159) Please provide reference for "TREM2 requires N-glycosylation for stability" (line 580).
160) Please change "quantification, and" to "quantification and" (line 591).
161) Please merge "Aberrant N-glycosylation primes tau for hyperphosphorylation and aggregation while reduced O-GlcNAcylation removes a critical brake against pathogenic modifications [91,116]." (line 612) with the previous paragraph.
162) Please merge "N- and O-glycosylation of APP and its processing enzymes profoundly influence amyloidogenic cleavage, with downstream effects on Aβ burden [5,117]." (line 615) with the previous paragraph.
163) Please merge "Glycosylation of receptors and adhesion molecules determines synaptic resilience, while glycosylation of immune receptors (TREM2, CD33, and RAGE) amplifies maladaptive neuroinflammation [19,27,118]." (line 617) with the previous paragraph.
164) Please merge "Enzymes such as OGT, OGA, and glycosyltransferases orchestrate glycosylation balance. Their dysregulation, often linked to impaired glucose metabolism and HBP flux, 621 couples systemic metabolic dysfunction to neurodegeneration [3,119]." (line 620) with the previous paragraph.
165) Please provide reference for "Enzymes such as OGT, OGA, and glycosyltransferases orchestrate glycosylation balance" (line 620).

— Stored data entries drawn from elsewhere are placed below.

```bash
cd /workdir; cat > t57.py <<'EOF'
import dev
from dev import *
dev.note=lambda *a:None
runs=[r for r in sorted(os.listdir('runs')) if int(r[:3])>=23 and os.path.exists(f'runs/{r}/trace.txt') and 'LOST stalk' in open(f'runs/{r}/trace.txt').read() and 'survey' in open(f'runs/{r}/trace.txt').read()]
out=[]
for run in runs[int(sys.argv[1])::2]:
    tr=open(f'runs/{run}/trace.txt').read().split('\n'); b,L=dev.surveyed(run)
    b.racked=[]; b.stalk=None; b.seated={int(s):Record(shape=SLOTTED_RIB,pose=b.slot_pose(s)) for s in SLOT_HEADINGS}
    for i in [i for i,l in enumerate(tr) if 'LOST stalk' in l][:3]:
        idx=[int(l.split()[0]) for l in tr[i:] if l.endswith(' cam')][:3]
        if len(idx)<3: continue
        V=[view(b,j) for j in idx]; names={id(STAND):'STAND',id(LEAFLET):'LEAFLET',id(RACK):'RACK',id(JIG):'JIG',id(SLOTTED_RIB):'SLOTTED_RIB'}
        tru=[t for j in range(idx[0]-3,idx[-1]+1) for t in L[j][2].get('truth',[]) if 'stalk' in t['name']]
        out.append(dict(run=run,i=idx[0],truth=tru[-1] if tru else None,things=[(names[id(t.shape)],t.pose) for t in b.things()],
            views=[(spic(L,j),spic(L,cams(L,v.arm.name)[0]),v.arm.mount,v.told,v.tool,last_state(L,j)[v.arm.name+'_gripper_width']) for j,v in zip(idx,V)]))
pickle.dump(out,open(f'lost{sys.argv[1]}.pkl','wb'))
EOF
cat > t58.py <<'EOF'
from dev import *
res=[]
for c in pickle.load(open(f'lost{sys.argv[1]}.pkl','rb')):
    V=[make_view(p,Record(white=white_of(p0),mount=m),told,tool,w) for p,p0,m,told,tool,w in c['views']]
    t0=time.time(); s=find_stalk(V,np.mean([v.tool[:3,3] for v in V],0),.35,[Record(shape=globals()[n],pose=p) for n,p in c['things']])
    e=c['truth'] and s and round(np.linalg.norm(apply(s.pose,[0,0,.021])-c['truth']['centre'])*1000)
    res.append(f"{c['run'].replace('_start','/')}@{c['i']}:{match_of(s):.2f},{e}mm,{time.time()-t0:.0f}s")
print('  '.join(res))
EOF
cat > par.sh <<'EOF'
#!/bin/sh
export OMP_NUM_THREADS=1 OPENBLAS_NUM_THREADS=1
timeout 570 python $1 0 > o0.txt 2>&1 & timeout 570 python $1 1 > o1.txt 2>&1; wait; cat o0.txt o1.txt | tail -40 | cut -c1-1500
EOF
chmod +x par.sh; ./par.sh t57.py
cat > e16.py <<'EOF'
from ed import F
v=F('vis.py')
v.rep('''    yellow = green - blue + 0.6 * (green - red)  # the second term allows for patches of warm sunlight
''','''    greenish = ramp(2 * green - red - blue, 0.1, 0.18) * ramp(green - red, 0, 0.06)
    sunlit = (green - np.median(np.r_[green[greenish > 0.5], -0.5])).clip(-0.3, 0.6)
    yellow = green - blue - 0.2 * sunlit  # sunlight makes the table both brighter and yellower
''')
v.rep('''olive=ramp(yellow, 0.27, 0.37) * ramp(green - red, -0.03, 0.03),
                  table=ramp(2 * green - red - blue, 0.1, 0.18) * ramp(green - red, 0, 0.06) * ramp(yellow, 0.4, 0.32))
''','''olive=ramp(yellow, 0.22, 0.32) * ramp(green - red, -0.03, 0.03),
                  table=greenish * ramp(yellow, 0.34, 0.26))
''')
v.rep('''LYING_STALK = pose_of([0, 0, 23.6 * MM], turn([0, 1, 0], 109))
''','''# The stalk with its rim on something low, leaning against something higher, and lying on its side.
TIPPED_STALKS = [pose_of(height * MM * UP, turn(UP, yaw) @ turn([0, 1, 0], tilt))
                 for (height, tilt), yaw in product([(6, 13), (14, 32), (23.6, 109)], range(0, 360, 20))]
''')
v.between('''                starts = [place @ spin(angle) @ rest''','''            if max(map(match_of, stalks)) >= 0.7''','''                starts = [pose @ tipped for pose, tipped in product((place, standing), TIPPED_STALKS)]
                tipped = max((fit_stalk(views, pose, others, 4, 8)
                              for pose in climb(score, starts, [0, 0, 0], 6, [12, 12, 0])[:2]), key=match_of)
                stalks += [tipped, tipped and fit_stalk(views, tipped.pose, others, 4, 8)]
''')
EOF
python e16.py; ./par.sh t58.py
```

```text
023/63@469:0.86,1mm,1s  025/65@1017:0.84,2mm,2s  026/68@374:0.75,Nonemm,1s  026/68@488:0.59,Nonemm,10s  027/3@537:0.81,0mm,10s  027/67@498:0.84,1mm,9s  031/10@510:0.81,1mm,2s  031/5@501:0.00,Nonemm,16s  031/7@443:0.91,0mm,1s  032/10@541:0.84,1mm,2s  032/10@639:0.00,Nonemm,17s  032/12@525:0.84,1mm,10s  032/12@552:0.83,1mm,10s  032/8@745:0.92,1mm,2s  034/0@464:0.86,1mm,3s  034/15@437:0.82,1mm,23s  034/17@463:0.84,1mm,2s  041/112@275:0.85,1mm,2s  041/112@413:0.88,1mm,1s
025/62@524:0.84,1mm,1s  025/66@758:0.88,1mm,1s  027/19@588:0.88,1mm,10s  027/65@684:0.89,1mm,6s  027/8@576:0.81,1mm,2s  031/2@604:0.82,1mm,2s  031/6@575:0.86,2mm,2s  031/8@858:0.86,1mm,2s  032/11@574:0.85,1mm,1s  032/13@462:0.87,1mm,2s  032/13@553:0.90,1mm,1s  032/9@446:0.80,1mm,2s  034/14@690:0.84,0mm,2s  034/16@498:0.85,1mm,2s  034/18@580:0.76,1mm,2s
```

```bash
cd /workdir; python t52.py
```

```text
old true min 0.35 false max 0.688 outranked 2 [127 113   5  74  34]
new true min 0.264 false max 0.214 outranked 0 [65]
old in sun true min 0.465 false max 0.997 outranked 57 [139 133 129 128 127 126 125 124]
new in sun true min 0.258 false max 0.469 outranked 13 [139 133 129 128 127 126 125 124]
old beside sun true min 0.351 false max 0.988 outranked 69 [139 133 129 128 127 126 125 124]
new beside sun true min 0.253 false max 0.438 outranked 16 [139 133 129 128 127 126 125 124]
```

166) Please merge "Glycoproteomic studies reveal distinct glycosylation signatures in brain, CSF, and serum, offering diagnostic and prognostic markers and providing disease-specific fingerprints that differentiate AD from other tauopathies [11,34,120]." (line 623) with the previous paragraph.
167) Please replace "Glycosylation-Focused Guidelines for Tauopathies: Toward Consensus on Tau Pathology" with "Glycosylation-focused guidelines for tauopathies: toward consensus on tau pathology" (line 629).
168) Please sort "Asn, Asparagine; C-terminal, Carboxi-terminal region; GSKβ, Glycogen synthase kinase 3 beta; MARK2, Microtubule Affinity-Regulating Kinase 2; N-terminal, N-terminal region; N-glycosylation, N-linked glycosylation; O-GlcNAc, O-linked N-acetylglucosamine; OGA, O-GlcNAcase, OGT, O-GlcNAc Transferase; Ser, Serine; Thr, Threonine; 2N4R, Tau isoform with 2 N-terminal inserts and 4 microtubule-binding repeats" (line 637) according to the alphabetical order.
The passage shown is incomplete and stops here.